"Mom, I need." I am on the receiving end of this phrase typically uttered by my trio of offspring, and it always costs me more than I bargained for. However, as my two oldest children move toward adulthood and my youngest teenagerdom, I'm snipping the financial umbilical cord and making my sprogs pay their own way … sort of.
They Get Allowance
Allowance in our house might not look like allowance in most homes. Allowances here come based on performance. Each one of my children takes ownership of a designated room in the house (in addition to her bedroom). Each day, she is responsible to clean and manage her domain to my standards. If that girl does an outstanding job, she earns $40 a week. If, however, she does a shoddy job, money is deducted from her allowance. The girls earn between $0 and $40 on any given week, based solely on performance.
And allowances are non-discretionary in nature; allowances are "mad money" used for recreation, dining out, sodas, snacks or whatever baubles catch my children's fancy. And this mad money keeps my ears free from, "Mom I need/want/desire/must have said trinket/bauble/ticket/item of impulse."
They Have Jobs
My older daughters secured summer jobs at a local tourist spot, earning a standard wage plus tips. Everything my sprogs earn from work goes to savings so that they can pay off their college tuition -- their choice, not mine.

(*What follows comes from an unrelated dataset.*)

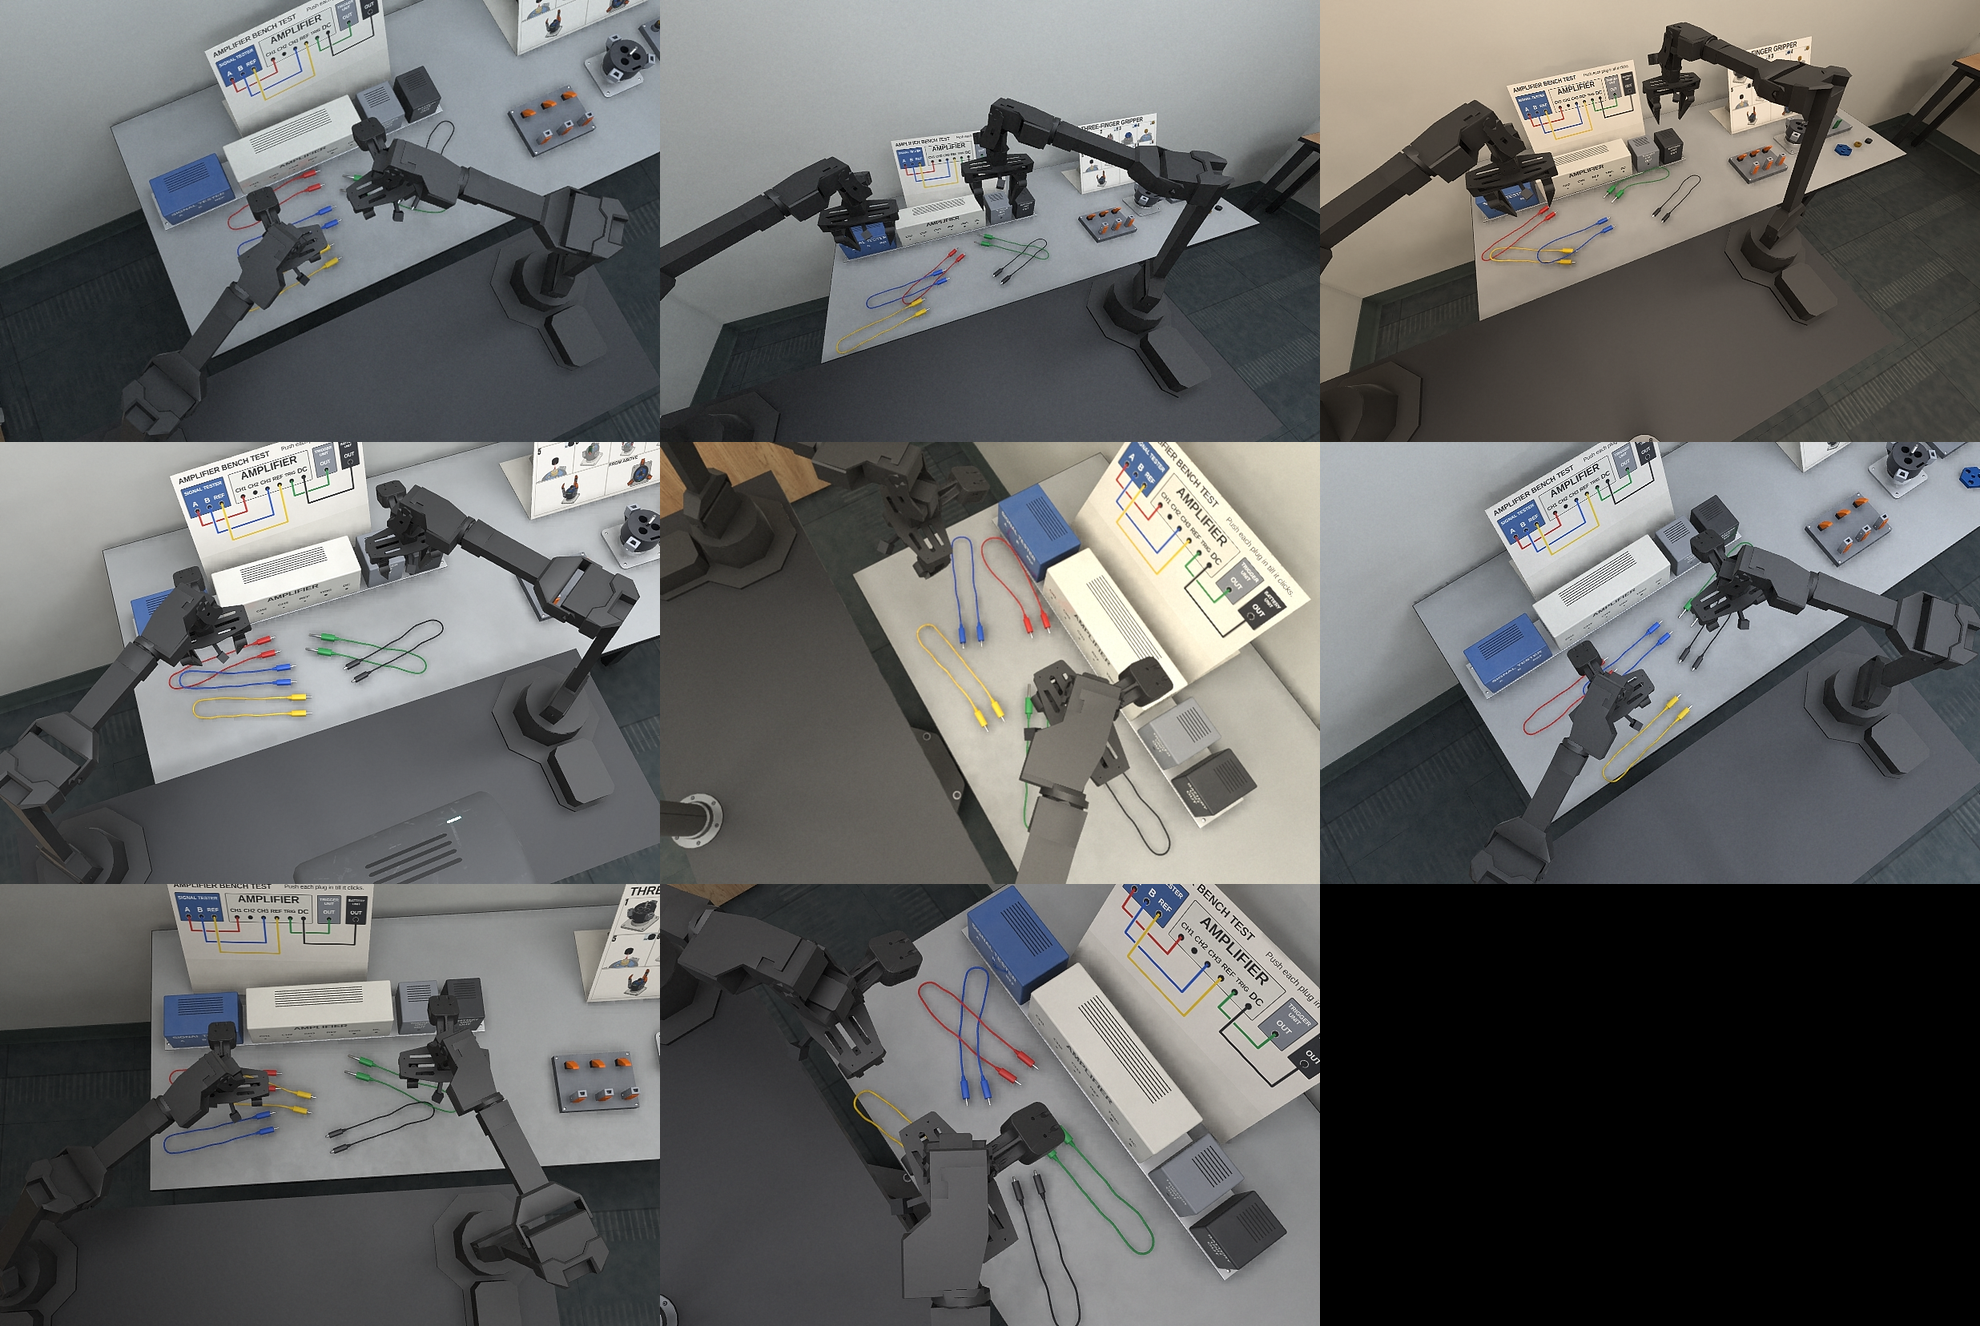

However, my youngest didn't want to be without a summer activity/job. With her allowance money, I helped her buy an ad in the local community newspaper, to promote herself as a dog walker. She has already picked up five dogs to walk each day and is earning $35 a day, or $175 per week (for an hour of work.) The more dogs she adds to her roster, the more money she can make. For her, this is an exercise in just downright awesomeness.
Making Them Pay
As my twins go off to college, they opted to stay at home and save money. To help them do this, I'm not charging them rent, but I have made it clear that they are responsible for their own gas, insurance and incidentals. The same will hold true for my youngest once she reaches that age, but for now, mommy doesn't mind lending a hand -- or a dollar or five.
Raising kids today is difficult, but I believe it is even more difficult if they aren't prepared to pay their own way, more strenuous should they not understand the importance of a dollar and even more complex if they don't value earning money for themselves, as opposed to letting mom and dad handle it all. It is because of this that I make my teenagers pay their own way -- at least a little.
How do you deal with money and your kids?